Tommaso non è rimasto troppo a lungo in disparte. Ha scelto di condividere il proprio dolore con i fratelli. E allora – solo allora – il Signore gli è apparso e lo ha introdotto nel mistero del suo amore trafitto e risorto. Non in disparte, ma in mezzo ai fratelli si entra nella gioia della risurrezione, che cancella le paure del cuore e rilancia il coraggio di vivere secondo giustizia e verità. Il Vangelo sembra dirci che il cammino di Tommaso è possibile anche a noi. Anzi, per noi c'è una possibilità in più. Beati noi, se «pur non avendo visto» (Gv 20,29) crederemo in questo amore!


Misericordia fraterna

Come credere senza vedere? Come non far morire la grazia della Pasqua nella nostra vita? Il racconto degli Atti ci apre un cammino sempre possibile: la condivisione con i fratelli: «Tutti i credenti stavano insieme e avevano ogni cosa in comune; vendevano le loro proprietà e sostanze e le dividevano con tutti, secondo il bisogno di ciascuno» (At 2,44-45). Condividere è la strada da percorrere non solo quando siamo nella serenità interiore e nel vigore del corpo, ma anche quando ci sentiamo tagliati fuori dalla vita e dalla felicità. Anzi, proprio allora scegliere di non chiudersi nella solitudine può essere la testimonianza meno ipocrita e più feconda, che trasforma il nostro volto perché non lo lasciamo morire davanti allo specchio della nostra speranza infranta.
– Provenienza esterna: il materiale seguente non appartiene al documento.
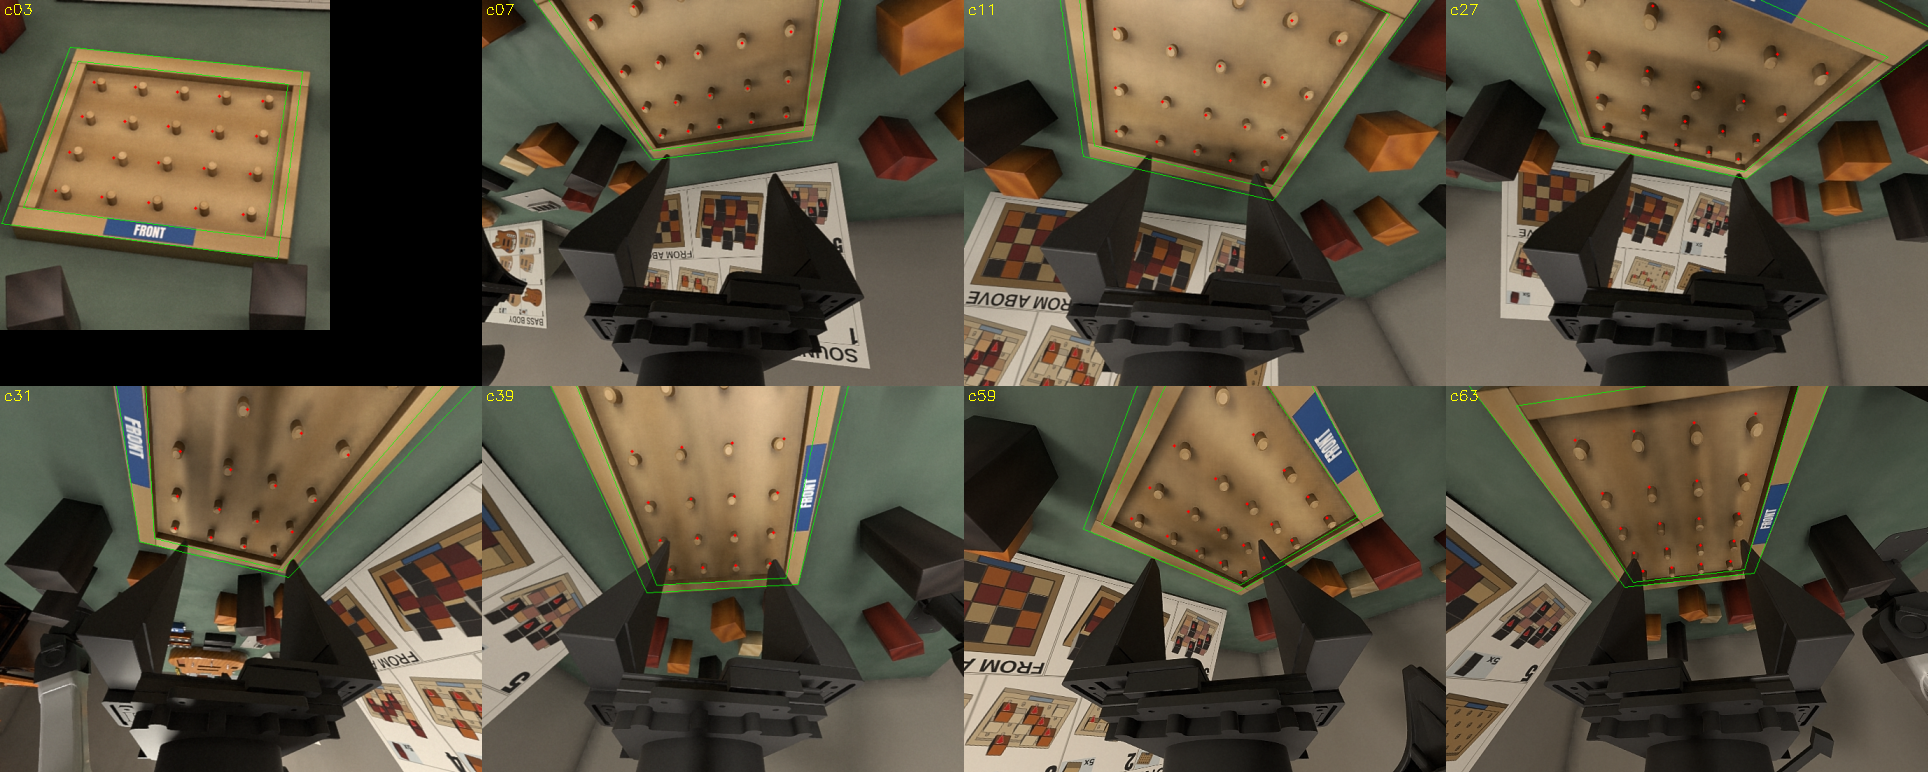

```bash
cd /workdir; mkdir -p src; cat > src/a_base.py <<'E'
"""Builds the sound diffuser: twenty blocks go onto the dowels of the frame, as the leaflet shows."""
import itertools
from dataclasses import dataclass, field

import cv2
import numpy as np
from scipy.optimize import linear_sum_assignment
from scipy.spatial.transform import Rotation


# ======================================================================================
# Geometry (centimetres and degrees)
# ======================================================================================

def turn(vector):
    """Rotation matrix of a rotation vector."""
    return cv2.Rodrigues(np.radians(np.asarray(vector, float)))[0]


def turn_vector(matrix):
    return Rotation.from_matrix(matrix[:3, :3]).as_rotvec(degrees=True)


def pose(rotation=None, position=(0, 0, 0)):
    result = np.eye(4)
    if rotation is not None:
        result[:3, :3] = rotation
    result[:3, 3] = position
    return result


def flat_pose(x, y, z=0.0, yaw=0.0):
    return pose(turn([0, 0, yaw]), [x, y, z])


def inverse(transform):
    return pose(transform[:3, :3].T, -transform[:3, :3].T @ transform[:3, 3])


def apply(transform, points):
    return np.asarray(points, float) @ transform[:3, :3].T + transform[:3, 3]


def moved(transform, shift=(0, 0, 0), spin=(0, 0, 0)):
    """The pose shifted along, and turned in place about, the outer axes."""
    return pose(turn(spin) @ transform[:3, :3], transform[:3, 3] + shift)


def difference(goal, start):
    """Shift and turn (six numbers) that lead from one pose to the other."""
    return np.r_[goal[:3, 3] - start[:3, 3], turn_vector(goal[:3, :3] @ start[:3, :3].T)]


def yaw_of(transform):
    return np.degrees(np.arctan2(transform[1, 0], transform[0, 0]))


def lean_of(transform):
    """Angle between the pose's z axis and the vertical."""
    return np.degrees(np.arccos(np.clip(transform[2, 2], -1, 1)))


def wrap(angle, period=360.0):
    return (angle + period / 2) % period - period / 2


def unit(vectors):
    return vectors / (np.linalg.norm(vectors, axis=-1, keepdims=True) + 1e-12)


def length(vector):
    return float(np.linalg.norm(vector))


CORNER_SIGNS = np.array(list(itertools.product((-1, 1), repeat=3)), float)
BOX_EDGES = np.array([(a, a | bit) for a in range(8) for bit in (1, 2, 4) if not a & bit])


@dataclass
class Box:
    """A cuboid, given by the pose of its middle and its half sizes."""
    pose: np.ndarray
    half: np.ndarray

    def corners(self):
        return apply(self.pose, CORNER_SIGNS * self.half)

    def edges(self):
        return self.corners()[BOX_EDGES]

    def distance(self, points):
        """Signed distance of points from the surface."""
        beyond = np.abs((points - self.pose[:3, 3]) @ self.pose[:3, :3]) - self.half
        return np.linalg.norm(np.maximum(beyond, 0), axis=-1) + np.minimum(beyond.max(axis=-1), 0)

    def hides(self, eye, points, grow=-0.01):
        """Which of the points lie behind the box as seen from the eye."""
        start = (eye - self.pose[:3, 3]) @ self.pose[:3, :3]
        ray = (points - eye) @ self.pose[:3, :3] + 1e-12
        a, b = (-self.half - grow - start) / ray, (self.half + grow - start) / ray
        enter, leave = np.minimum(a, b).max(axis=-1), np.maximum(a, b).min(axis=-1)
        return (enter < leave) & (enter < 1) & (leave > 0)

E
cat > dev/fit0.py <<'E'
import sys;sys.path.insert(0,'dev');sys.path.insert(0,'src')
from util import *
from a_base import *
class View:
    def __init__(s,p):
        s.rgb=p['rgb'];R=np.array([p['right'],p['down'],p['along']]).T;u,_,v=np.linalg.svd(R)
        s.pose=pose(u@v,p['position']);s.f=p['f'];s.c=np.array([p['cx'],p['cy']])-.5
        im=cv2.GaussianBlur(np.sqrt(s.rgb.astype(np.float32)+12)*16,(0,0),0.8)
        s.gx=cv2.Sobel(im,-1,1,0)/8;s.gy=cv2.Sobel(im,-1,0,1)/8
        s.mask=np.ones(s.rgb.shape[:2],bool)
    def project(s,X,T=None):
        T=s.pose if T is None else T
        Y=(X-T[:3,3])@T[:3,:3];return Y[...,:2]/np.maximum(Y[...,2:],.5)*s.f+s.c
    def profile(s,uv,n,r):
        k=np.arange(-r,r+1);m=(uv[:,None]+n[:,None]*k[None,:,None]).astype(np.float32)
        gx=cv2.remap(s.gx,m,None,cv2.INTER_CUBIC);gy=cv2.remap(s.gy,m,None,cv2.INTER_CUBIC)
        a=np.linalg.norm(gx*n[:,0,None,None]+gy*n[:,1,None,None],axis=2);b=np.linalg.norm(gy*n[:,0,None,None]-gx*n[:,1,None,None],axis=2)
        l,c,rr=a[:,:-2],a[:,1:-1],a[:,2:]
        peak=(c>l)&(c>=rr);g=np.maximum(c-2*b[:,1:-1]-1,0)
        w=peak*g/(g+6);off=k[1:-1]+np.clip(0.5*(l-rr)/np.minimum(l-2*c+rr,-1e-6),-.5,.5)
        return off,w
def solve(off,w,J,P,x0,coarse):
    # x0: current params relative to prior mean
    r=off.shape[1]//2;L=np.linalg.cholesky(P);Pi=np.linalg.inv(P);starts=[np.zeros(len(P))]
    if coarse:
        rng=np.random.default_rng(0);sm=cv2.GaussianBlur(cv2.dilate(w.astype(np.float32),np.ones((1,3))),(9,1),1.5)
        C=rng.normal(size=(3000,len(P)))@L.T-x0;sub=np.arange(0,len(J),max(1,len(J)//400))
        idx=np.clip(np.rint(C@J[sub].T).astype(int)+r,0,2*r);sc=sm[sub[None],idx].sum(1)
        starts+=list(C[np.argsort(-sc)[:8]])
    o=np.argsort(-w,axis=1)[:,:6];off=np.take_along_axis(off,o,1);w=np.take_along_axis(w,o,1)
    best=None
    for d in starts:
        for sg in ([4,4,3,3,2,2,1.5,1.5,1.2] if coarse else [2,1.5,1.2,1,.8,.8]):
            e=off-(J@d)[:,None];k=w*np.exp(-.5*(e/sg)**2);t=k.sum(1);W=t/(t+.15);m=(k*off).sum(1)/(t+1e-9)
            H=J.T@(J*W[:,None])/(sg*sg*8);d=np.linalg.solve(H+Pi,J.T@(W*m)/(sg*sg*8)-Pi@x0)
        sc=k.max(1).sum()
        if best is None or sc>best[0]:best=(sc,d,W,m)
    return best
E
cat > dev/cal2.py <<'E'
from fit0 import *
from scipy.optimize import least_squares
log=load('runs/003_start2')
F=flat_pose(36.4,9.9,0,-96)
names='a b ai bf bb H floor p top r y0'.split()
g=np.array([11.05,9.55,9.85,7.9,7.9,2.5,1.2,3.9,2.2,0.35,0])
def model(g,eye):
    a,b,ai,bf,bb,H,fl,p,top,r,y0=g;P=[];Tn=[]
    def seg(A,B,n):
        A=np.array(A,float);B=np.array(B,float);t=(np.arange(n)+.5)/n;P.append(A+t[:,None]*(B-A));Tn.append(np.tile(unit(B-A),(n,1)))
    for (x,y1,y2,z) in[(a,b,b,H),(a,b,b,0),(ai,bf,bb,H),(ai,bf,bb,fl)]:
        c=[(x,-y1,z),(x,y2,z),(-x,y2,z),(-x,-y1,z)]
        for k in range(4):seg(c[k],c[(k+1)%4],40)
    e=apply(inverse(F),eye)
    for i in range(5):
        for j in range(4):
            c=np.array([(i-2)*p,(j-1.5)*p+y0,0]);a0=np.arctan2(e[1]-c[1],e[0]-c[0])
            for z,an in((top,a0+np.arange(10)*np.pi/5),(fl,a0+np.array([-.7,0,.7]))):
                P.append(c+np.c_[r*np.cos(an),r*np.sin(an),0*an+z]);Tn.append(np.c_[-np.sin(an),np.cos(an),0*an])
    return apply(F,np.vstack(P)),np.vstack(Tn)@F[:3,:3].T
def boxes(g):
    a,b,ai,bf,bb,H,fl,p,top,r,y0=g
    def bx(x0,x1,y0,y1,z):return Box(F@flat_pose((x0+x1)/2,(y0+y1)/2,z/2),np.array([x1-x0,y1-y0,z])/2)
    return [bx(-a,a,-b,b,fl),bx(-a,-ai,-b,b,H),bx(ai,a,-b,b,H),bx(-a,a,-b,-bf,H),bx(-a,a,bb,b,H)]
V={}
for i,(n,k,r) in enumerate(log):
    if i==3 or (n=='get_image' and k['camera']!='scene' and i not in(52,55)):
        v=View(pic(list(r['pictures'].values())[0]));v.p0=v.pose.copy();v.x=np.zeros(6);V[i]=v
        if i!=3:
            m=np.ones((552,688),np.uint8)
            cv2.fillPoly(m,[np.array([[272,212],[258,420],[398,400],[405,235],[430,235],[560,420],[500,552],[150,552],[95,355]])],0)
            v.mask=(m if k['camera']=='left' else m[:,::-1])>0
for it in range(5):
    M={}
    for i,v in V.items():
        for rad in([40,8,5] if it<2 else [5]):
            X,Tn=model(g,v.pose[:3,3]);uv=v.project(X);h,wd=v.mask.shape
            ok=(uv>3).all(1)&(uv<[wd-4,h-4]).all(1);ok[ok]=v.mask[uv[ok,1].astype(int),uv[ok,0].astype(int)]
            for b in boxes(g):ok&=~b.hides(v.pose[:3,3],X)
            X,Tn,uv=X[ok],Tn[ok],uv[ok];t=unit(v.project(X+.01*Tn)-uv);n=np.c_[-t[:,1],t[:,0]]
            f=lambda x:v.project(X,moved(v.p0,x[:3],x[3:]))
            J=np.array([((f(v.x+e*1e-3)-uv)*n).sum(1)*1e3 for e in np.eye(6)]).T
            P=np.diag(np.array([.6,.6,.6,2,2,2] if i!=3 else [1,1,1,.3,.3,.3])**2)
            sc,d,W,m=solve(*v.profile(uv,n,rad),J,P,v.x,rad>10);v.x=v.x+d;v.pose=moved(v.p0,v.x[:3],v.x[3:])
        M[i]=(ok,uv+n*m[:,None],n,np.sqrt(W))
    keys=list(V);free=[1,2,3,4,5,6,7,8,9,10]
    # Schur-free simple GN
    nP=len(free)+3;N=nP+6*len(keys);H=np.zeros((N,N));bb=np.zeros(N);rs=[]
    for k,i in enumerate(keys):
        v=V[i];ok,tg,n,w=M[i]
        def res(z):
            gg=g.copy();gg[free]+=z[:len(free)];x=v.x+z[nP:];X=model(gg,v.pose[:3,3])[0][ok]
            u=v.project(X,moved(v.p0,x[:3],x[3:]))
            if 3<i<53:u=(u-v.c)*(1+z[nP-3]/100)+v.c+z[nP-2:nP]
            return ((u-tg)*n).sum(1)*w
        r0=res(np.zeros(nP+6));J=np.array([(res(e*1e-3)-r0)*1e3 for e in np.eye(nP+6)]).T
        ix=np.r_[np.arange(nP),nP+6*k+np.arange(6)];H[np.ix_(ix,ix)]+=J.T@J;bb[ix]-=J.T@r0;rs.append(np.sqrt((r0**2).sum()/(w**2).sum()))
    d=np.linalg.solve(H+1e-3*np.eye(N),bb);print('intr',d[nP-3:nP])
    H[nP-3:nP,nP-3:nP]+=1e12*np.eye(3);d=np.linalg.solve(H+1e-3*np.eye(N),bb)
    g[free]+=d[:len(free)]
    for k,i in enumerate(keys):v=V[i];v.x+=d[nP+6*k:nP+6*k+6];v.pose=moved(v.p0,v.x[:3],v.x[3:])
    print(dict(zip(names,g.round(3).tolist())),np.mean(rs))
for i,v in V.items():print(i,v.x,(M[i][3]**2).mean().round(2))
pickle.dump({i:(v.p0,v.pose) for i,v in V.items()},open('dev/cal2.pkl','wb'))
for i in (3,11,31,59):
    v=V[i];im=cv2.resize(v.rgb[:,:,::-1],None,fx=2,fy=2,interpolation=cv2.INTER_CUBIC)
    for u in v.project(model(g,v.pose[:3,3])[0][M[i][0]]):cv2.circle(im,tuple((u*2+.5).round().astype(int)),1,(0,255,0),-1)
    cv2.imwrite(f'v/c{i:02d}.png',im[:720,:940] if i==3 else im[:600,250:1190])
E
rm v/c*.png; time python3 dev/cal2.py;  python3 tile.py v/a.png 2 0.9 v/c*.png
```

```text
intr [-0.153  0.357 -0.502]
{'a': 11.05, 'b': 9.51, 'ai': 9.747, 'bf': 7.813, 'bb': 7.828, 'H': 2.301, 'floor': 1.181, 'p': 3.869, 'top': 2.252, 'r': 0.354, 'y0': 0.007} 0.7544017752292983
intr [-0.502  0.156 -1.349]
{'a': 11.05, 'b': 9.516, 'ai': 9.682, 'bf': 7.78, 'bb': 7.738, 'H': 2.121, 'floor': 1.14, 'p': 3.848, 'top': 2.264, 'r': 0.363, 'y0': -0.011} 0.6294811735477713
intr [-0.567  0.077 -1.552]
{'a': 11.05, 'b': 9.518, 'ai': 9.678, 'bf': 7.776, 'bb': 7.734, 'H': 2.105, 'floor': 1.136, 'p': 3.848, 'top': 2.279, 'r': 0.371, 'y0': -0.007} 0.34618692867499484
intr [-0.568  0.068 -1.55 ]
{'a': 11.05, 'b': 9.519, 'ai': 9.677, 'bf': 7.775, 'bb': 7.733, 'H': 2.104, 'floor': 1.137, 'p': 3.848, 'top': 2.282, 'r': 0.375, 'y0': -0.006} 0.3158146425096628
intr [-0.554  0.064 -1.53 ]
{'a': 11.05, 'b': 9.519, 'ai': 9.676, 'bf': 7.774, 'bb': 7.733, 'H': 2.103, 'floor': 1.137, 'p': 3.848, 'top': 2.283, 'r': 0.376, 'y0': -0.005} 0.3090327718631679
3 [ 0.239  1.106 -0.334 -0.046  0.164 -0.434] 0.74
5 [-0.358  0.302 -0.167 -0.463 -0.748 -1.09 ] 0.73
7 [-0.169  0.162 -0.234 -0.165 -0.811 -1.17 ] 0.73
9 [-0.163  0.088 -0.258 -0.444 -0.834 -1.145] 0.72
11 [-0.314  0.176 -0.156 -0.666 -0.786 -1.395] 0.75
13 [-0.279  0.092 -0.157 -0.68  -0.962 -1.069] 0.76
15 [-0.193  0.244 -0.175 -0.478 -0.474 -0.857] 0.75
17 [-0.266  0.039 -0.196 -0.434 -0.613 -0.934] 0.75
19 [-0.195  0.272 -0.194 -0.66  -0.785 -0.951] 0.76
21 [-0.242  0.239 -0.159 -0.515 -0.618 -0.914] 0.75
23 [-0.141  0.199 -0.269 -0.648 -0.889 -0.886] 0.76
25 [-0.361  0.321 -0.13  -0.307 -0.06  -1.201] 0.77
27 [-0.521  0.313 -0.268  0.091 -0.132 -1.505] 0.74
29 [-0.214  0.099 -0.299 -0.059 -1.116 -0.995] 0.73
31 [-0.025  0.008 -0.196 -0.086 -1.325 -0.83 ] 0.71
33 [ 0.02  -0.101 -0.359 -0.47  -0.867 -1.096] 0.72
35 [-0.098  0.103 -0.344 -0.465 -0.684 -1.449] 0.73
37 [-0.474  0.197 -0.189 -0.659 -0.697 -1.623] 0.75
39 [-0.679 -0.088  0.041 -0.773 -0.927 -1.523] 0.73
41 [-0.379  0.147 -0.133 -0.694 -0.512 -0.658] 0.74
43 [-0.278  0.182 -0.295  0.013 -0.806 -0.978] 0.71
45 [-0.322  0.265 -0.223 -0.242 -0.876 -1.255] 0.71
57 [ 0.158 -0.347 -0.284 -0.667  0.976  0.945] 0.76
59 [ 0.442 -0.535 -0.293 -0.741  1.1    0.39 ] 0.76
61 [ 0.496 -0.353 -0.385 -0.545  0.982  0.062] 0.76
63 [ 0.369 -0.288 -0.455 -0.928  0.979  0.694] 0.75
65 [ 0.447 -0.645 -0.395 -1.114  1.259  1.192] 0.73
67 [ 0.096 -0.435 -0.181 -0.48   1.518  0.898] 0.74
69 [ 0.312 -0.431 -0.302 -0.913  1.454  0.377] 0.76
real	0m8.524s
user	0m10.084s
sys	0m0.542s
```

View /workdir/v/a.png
La strada della condivisione resta sempre l'itinerario ecclesiale che ogni discepolo è chiamato a percorrere per non soffocare lo Spirito ricevuto nel Battesimo, per dilatare il cuore fino a vedere oltre ciò che si vede, fino a credere che l'Amore è più forte della morte e non può essere ucciso da nulla e da nessuno. Questo è anche l'unico segno, la sola credibile testimonianza che possiamo offrire a questo mondo rimasto orfano di Dio e della sua eterna misericordia.


Commenti

Unknown ha detto…
Condividere… la cosa più bella, ma spesso anche quella più difficile da fare! Tutti noi abbiamo questo bisogno nei momenti di gioia e in quelli di dolore, ma a volte le aspettative che abbiamo sono troppo alte e ci arrabbiamo perché i tempi e i modi di reazione degli altri non sono i nostri…a quel punto è facile chiudersi nella solitudine…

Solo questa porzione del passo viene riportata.